In a statement, TUT said it was sending a worker to inspect the damage and had notified the Department of Conservation (DoC) as the hut's owner.
It was not responsible for the destruction of Otamatuna hut, TUT said.
“Te Uru Taumatua is abiding by the current interim order of the High Court from November that no huts be removed from Te Urewera pending a substantive hearing on the matter.
“Te Uru Taumatua's hut decommissioning programme, while described as “burning” in the media, involved methodical deconstruction with burning as only one part of the process, and was carried out subject to strict health and safety procedures by supervised teams in appropriate weather,” the statement said.
The Department of Conservation said it had reported the fire to police.
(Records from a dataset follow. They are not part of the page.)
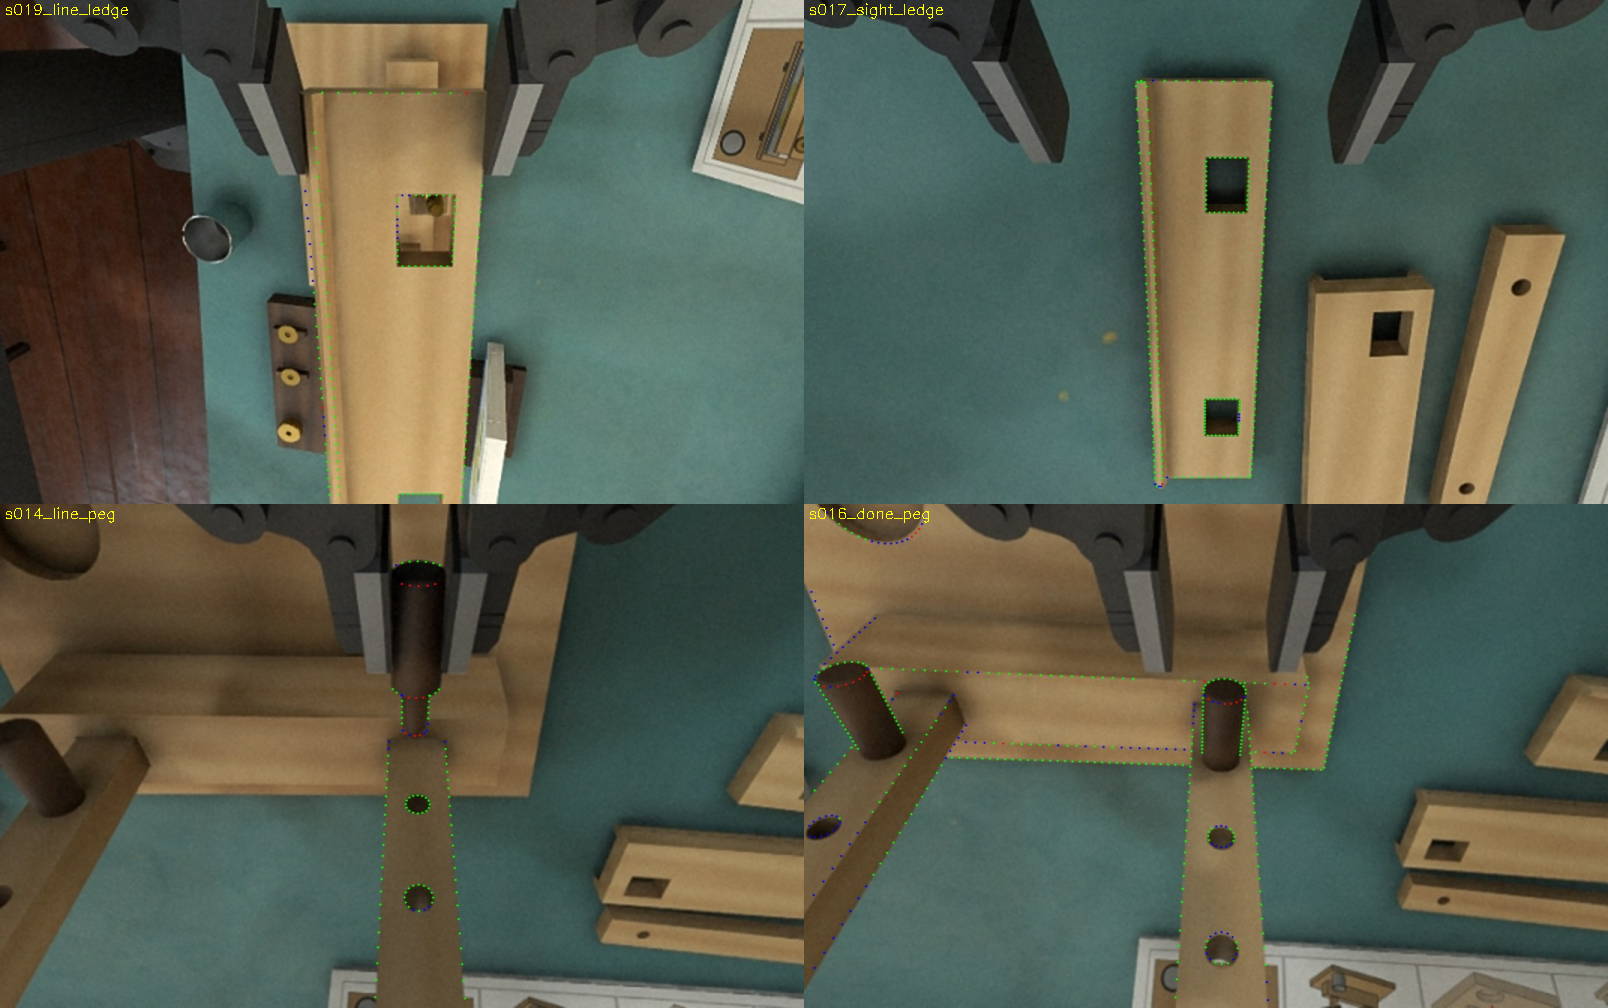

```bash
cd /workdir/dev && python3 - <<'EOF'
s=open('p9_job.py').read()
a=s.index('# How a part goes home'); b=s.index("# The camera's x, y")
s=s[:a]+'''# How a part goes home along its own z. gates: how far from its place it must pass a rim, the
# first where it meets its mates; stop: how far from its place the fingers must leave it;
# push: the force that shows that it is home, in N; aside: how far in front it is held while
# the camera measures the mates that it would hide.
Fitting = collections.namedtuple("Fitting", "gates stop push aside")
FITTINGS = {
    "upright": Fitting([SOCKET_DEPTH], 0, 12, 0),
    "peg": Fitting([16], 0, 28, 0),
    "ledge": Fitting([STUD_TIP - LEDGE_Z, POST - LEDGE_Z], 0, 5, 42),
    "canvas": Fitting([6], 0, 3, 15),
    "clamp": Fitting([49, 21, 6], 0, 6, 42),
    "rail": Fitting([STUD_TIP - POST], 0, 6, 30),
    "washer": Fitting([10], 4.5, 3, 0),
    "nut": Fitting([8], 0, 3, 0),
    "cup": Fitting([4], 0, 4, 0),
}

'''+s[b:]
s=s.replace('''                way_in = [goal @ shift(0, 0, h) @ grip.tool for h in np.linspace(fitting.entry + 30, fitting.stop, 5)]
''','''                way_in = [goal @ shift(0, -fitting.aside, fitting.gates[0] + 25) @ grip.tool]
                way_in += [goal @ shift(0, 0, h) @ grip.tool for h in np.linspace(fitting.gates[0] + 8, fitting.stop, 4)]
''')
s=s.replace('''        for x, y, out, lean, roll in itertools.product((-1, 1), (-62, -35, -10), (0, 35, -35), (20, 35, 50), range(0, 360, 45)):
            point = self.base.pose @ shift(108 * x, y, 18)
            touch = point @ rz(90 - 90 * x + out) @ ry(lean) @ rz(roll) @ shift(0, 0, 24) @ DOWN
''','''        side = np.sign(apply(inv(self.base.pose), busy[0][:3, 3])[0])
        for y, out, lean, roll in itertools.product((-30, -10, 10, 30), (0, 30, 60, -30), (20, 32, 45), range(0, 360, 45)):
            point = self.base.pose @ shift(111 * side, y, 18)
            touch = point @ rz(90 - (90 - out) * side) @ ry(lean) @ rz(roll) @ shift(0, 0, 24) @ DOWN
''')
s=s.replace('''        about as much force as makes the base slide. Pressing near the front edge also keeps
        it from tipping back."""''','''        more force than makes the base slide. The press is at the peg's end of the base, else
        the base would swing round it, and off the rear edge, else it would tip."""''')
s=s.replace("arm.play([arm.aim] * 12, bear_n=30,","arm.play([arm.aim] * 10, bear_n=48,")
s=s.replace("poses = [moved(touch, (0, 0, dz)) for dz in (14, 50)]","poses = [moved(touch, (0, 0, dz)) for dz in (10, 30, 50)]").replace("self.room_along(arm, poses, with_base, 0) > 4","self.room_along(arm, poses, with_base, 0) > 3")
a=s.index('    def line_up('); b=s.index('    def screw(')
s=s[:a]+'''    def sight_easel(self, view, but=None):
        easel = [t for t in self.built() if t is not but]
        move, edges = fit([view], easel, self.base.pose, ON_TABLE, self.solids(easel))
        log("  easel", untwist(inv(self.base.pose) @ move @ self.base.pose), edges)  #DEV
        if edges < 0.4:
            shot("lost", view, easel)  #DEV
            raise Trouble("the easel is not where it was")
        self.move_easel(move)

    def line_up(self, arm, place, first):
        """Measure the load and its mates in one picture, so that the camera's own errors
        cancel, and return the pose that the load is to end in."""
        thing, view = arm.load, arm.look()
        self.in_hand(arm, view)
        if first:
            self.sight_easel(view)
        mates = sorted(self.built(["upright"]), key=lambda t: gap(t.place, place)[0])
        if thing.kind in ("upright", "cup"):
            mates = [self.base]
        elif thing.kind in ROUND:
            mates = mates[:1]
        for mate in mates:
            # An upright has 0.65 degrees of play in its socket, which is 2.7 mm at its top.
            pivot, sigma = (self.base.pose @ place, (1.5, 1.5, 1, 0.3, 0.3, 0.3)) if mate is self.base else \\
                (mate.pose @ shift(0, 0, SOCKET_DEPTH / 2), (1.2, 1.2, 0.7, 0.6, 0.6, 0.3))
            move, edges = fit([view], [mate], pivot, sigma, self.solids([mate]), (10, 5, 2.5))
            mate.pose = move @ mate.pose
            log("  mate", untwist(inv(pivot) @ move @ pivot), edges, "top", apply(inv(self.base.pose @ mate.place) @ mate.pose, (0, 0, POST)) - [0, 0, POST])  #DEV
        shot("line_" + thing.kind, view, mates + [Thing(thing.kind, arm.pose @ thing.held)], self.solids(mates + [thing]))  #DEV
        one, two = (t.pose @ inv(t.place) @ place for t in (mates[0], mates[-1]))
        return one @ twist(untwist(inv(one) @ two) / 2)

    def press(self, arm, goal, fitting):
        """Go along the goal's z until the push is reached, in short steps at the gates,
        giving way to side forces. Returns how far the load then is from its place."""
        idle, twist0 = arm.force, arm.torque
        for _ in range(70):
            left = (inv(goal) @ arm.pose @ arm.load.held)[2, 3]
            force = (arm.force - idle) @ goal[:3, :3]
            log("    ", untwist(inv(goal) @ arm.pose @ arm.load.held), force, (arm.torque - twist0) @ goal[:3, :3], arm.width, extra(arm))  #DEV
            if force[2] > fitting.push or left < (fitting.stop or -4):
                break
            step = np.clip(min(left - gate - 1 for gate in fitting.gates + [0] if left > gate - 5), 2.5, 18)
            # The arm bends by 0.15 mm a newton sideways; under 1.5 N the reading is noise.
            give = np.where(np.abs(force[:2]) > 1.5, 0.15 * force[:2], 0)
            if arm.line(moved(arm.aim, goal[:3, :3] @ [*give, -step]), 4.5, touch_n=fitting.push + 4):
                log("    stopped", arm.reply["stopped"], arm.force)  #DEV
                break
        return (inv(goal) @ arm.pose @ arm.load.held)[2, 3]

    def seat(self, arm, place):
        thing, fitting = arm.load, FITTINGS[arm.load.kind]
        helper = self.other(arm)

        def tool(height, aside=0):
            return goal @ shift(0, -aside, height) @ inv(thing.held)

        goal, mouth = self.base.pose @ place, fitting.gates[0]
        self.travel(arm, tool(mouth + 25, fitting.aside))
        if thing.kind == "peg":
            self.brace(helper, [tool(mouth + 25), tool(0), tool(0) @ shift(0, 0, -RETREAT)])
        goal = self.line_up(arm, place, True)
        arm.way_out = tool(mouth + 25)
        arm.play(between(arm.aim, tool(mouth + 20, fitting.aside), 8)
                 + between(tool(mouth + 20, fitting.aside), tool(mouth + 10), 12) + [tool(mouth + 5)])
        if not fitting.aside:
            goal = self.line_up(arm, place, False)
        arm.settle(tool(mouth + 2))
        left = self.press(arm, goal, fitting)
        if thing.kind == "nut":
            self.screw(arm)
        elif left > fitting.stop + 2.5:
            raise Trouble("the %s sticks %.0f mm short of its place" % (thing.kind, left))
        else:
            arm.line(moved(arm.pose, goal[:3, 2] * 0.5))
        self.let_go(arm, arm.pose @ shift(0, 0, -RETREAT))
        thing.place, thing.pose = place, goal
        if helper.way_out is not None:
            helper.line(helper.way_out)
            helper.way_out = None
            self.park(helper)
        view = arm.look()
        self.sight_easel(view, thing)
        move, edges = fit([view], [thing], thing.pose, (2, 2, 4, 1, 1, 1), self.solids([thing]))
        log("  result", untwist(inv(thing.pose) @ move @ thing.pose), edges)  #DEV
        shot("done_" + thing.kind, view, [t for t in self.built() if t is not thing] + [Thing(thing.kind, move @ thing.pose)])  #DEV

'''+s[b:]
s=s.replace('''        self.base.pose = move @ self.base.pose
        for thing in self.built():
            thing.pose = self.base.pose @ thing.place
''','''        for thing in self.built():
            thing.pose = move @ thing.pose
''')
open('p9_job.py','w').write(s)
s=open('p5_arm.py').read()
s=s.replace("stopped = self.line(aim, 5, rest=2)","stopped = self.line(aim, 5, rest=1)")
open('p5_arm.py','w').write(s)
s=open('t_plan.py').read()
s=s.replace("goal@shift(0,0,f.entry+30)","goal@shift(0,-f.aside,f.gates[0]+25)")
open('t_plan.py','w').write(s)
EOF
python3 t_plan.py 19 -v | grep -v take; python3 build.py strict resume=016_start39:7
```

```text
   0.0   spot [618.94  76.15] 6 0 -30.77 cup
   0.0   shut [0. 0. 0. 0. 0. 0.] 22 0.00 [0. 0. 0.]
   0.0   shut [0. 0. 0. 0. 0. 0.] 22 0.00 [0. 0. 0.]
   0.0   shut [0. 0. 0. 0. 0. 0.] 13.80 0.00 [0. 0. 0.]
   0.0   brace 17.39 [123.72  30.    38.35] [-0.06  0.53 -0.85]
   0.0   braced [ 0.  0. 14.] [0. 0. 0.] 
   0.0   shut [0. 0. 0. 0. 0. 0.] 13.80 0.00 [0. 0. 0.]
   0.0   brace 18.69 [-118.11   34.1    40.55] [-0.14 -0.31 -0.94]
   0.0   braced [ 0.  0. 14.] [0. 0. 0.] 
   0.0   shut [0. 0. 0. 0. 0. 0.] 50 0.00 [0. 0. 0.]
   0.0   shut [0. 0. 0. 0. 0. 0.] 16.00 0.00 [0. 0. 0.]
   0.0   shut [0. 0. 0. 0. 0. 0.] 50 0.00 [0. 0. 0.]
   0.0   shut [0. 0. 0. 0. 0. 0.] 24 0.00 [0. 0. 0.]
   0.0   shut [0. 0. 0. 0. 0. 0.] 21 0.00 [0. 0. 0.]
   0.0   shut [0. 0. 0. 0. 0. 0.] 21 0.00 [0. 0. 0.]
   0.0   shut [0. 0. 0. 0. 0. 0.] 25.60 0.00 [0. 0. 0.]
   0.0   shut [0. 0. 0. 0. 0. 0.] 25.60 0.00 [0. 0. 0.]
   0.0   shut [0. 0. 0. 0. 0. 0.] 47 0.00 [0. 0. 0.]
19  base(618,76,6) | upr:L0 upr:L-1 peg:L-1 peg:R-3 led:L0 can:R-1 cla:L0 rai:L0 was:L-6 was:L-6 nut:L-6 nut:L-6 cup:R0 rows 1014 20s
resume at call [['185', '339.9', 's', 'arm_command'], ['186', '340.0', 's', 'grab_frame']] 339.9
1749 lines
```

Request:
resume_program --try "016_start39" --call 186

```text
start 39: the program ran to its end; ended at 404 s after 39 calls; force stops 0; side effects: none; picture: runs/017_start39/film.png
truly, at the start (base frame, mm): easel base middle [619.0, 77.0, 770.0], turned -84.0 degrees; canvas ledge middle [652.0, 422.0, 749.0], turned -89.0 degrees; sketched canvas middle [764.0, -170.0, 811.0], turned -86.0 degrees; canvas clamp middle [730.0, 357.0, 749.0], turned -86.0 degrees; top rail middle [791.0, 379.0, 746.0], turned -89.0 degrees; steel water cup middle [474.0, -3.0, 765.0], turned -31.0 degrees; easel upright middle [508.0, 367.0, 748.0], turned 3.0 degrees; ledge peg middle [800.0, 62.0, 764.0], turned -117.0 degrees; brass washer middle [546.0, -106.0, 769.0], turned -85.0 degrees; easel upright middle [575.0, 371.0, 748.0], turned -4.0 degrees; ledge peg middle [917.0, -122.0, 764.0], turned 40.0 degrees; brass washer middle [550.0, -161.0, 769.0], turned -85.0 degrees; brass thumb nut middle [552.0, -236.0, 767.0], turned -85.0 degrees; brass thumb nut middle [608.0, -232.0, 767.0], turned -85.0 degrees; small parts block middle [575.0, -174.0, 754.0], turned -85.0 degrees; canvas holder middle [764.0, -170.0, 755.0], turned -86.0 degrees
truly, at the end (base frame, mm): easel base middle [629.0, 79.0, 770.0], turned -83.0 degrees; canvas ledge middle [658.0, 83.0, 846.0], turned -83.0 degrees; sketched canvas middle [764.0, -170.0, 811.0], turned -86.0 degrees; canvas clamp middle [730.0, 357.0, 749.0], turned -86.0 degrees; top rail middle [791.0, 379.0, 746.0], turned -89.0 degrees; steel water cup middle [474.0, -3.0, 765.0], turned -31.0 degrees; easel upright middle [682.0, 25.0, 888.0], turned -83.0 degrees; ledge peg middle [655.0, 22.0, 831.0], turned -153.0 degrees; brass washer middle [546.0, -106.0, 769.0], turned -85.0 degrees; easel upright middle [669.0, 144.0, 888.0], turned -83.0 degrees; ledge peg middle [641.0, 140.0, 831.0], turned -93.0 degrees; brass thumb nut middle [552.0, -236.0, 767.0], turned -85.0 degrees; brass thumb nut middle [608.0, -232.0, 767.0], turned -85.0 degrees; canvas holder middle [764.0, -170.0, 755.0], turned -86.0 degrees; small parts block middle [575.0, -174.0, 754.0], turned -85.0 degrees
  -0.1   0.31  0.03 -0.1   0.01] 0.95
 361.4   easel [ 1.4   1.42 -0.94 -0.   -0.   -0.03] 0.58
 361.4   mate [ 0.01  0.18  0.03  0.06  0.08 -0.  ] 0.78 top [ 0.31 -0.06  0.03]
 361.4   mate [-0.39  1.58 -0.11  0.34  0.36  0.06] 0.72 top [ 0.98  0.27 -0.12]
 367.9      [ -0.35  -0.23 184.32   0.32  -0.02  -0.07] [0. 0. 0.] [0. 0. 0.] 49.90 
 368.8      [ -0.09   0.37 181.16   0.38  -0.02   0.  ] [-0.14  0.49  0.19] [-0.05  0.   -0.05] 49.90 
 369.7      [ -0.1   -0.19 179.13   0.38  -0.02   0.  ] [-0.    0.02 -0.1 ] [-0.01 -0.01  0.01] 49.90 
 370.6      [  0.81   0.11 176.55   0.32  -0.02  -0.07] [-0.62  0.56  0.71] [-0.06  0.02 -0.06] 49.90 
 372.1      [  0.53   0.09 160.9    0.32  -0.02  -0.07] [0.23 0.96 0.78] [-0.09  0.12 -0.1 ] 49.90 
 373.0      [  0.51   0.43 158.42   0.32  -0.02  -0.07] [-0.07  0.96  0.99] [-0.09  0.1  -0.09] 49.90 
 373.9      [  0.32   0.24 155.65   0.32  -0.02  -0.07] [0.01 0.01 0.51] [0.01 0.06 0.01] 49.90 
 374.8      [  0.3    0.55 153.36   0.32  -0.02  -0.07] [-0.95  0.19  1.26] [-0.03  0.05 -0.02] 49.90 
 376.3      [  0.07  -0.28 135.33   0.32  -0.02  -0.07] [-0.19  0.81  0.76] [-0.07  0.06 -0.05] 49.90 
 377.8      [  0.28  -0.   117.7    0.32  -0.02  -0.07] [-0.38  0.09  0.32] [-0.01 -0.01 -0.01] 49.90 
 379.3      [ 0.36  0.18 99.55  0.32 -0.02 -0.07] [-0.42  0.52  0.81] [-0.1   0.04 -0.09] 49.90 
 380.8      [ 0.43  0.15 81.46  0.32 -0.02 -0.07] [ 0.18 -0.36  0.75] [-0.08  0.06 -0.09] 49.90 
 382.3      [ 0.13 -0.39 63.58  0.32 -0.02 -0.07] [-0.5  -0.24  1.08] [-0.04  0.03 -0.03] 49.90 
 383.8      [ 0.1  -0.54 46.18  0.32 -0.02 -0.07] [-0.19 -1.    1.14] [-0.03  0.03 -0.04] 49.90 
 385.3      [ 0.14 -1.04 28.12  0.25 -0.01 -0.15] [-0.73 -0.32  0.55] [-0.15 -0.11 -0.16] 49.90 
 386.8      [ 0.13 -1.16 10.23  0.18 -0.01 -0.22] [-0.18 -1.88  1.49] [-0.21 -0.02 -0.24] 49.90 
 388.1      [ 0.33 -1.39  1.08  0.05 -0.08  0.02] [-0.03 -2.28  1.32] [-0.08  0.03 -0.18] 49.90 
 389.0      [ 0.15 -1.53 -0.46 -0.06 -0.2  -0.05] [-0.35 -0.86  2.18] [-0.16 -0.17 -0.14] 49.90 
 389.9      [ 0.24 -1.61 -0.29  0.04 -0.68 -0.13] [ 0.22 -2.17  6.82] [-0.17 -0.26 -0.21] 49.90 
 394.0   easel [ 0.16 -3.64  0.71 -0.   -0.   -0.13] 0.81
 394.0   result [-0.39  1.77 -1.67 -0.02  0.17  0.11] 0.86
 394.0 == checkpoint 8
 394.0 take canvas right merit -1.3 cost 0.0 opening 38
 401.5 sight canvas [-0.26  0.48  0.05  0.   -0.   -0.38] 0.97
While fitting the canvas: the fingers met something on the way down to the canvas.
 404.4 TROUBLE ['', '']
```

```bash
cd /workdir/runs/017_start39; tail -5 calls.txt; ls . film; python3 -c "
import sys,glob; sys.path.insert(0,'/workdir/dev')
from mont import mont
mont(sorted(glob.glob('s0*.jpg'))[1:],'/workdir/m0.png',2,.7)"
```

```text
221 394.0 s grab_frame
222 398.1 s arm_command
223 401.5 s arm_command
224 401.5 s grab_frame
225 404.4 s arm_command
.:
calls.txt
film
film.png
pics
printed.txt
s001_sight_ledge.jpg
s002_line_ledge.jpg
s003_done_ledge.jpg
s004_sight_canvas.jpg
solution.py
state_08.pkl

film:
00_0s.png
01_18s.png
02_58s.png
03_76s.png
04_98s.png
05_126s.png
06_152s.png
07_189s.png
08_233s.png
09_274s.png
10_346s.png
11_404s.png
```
The incident has caused concern among some locals and conservationists.
Former Te Urewera Mainland Island kōkako recovery project manager Pete Shaw, whose objections to many aspects of TUT's management of Te Urewera have been widely reported, told RNZ this week the latest fire was a “travesty”.
“It's just part of the ongoing degradation of Te Urewera under Te Uru Taumatua. They've let the tracks grow over, they've let the weeds run rampant, they've let the pests go ballistic,” Shaw said.
But a trustee of Tetaiahape Marae in the Waimana Valley, Matt Te Pou, told RNZ he believed the fire was someone getting up to a “bit of mischief”.
“I'm certainly of the view that it's not anyone in Te Uru Taumatua that would do that. Those who were originally burning those huts were doing it under instruction.
“There's a legal case on that to protect the final huts that are there, so I don't see it as Te Uru Taumatua, because what would they gain out of it? They'd gain nothing.”